Imagine if Obama signed the most recent Paul Ryan Budget plan — a blueprint to cut taxes further for the wealthy and further increase the debt by not taking in enough revenues. If Obama embraced it, Republicans would storm the Capitol calling it a tax hike and a Maoist plot with Wall Street. People in tri-corner hats with signs reading, “Don’t raise my taxes!” and “Stop government takeover of business!” would swarm The Mall. The erosion of Medicare would make Republicans faint on the House floor. “It’s a tenet of Marxism to kill grandma!” They’d gasp.

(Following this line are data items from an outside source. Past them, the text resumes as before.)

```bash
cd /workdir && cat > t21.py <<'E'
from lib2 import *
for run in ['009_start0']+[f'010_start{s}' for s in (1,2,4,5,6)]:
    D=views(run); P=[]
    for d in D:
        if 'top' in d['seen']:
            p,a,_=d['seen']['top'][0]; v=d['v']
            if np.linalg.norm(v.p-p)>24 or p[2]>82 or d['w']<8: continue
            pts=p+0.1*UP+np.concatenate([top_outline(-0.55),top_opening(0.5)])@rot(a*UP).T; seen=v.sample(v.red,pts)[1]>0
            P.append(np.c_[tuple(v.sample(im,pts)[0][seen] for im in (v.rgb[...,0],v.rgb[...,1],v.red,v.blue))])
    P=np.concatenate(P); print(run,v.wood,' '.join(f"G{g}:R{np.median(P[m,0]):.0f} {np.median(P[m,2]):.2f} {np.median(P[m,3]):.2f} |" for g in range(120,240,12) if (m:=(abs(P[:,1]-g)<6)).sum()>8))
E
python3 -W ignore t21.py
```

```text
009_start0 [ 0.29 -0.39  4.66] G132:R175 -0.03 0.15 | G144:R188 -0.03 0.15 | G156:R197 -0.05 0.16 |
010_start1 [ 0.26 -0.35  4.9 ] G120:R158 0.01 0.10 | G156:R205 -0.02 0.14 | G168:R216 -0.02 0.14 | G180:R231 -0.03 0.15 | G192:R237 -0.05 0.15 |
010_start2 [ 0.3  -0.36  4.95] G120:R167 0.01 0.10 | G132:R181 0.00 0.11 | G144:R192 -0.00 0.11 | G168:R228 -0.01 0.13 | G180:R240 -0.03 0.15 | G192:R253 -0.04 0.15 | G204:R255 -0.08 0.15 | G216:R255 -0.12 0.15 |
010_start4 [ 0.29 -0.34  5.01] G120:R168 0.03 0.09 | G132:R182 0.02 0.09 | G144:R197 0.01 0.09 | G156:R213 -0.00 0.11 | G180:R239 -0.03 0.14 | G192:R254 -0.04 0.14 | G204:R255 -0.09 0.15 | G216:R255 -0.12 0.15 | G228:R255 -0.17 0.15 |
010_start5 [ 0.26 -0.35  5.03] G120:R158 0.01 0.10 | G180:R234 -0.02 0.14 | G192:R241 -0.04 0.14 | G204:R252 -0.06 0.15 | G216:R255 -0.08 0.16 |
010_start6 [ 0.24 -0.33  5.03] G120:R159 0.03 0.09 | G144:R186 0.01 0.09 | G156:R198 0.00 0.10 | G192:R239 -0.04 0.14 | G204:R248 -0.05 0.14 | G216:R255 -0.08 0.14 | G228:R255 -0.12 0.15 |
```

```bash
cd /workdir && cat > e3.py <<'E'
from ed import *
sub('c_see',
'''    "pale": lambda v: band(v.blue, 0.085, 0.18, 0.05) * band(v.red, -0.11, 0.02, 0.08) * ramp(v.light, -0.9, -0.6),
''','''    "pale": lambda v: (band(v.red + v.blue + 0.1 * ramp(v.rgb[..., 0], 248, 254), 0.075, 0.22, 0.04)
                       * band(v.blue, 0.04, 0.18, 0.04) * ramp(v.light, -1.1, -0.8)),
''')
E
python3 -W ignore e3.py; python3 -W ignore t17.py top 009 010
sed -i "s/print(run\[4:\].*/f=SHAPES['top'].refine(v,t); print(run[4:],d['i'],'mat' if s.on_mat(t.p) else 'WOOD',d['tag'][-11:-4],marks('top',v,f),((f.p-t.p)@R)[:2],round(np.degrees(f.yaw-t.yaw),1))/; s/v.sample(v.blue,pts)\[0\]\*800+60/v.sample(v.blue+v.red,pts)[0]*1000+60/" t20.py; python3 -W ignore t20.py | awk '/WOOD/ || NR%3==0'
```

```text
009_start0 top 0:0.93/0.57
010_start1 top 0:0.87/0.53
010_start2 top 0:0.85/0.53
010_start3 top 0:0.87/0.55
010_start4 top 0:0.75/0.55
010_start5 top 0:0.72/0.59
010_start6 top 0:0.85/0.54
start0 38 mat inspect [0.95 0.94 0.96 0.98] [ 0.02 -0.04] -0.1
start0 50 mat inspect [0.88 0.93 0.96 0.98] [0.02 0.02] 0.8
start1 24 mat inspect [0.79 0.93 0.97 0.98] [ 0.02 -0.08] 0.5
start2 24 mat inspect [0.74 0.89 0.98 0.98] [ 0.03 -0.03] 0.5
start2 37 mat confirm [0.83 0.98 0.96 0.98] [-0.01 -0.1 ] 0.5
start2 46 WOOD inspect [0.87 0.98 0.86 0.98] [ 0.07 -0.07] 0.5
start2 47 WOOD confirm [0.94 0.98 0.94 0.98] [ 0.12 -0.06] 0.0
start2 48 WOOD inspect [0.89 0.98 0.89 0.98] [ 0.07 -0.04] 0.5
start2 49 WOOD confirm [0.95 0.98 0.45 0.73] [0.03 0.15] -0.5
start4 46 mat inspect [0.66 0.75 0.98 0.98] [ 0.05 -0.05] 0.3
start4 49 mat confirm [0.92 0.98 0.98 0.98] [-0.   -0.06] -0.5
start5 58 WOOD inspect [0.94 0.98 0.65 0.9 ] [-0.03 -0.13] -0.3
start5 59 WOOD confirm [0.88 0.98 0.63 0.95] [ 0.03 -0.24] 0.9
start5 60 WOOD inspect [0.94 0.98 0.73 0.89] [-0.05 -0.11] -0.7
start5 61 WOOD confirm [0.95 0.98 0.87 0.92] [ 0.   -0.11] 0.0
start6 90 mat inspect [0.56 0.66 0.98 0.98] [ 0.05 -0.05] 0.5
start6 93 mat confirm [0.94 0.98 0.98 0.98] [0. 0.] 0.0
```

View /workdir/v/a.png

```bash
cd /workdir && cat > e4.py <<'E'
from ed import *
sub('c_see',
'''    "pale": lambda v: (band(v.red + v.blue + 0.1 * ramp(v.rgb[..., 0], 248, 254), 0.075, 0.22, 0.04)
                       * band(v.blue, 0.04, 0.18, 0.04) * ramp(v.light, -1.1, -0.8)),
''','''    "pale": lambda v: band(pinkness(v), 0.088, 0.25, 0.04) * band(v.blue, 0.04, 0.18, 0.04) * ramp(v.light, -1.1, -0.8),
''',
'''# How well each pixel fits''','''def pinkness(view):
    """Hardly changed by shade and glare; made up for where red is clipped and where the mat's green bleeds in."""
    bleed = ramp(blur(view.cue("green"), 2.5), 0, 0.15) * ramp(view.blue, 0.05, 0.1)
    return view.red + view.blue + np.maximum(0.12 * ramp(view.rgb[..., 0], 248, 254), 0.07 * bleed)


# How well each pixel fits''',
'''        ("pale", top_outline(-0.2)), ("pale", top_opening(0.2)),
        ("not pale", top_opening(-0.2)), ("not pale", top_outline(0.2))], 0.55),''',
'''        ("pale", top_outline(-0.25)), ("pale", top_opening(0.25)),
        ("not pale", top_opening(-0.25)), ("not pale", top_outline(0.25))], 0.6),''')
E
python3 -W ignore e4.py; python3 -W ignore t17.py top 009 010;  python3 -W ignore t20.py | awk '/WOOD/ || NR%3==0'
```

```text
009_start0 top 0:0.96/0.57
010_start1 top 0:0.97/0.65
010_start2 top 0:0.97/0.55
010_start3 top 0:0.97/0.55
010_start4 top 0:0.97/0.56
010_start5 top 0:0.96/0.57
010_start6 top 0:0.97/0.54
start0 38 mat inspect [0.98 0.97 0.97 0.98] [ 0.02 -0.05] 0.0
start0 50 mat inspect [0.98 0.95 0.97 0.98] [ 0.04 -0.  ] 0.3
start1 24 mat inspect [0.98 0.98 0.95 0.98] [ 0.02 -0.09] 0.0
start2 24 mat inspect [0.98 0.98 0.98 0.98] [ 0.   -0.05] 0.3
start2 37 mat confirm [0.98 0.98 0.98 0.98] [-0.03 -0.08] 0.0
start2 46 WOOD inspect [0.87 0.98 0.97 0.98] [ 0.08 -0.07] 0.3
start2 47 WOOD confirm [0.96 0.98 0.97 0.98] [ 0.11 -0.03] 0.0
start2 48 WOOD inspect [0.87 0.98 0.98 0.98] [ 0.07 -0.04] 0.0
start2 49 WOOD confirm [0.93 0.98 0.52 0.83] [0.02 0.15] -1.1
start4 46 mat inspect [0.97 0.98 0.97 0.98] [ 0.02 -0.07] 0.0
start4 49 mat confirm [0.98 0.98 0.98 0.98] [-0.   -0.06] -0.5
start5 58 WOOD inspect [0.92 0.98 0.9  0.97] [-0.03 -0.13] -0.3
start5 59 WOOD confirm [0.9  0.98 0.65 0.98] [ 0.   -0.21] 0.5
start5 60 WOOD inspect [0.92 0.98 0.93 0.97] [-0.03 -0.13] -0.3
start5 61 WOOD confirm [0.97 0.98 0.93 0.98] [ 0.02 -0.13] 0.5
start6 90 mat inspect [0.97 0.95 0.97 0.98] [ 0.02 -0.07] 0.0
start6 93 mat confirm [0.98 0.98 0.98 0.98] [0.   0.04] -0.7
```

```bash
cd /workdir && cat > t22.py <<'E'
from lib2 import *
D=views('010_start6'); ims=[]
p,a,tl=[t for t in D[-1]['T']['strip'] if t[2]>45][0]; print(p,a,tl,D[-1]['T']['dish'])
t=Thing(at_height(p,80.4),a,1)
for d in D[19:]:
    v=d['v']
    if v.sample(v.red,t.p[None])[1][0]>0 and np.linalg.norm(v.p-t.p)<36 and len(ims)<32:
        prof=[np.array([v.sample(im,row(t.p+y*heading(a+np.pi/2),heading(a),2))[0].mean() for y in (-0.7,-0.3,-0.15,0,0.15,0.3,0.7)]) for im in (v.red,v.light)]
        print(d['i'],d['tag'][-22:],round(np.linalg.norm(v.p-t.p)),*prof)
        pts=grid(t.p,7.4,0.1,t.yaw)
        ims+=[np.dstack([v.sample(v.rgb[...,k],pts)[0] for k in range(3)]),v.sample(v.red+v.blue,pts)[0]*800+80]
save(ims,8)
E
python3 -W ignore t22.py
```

Just remember, when George W. Bush took office the budget was set to be balanced in a few short years. Social security was actually its namesake — secure. And then he went uber-GOP-with-a-mandate — didn’t pay for any of the wars he started — just showered seniors with unpaid-for Medicare Part D and sent everyone in the country a rebate check. And when this “free market capitalism” failed? He bailed out the banks and the auto industry with taxpayer money, famously saying he “abandoned free market principles to save the free market system.”

Now? Now the Republicans blame the deficit, the debt, the recession, the bailouts and (wait for it) the wars on the Democrat in the Oval Office.

It’s a take on the Pottery Barn rule, “You break it, you buy it.” The Republican version: “We break it, we blame you ... and call you a Nazi.”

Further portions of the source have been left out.